By Brie Mathers
I have a t-shirt that I wear that reads I'm perfect across my chest. I love the double entendre. To me it's saying To be imperfect is to be perfect.
It turns perfection on its head and shakes it out kind of like an old boyfriend used to do with me whenever I got obsessed with how I look.
He would shake me upside down until I got my giggles on every time because he loved me for who I am and wanted to dump any other false notions I might have out of my brain. He was a great teacher for me.
Self-acceptance is not only a loving message in this day and age, it's a smart one. Hating our bodies and obsessing about our looks eats up a significant amount of our energy and attention. This renders our intelligence contracted up in rote, conditioned patterns of behaviour that not only cause us to suffer, but inhibit and impede us from blooming our deeply needed voices into the world. Only when I reconciled the crappy conversation I was having with my body could I open and offer my panache to the world. Here's my story. Is it time for you to re-write yours?
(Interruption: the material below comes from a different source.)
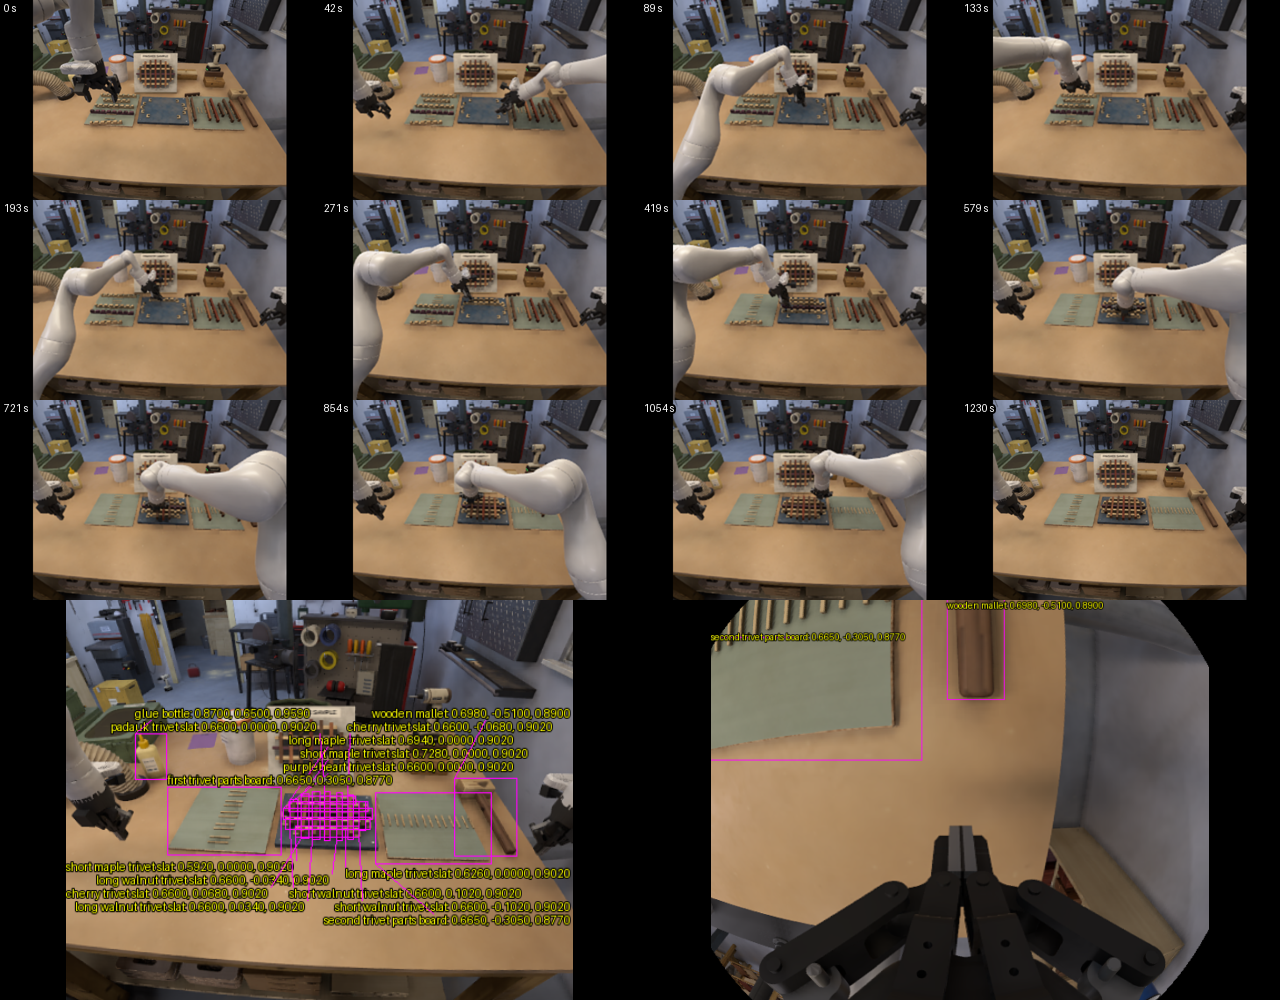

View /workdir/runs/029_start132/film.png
My story has been written. I know hunger. I know the insidious voice that declares war on the body. I have lived the cold nights beneath a thousand useless blankets. I too once beat the life out of my body at my own hand, pulled the hair from my head and still felt that the punishment lacked severity. I too whipped the streets with my feet a thousand lashes over, sweat spraying, heart caving, voice playing. I too lived the guilty life – never good enough, fast enough, smart enough, nice enough. Never thin enough. Never enough.
The first time I felt fat I was four in the bathtub with my big sister, already skinnier.
The next time I was six. It was before ballet practice. I thought I looked fat in my leotard. When my first grade teacher, the adored Miss Vanderkran asked me what I wanted to be when I grew up I said "light as a feather."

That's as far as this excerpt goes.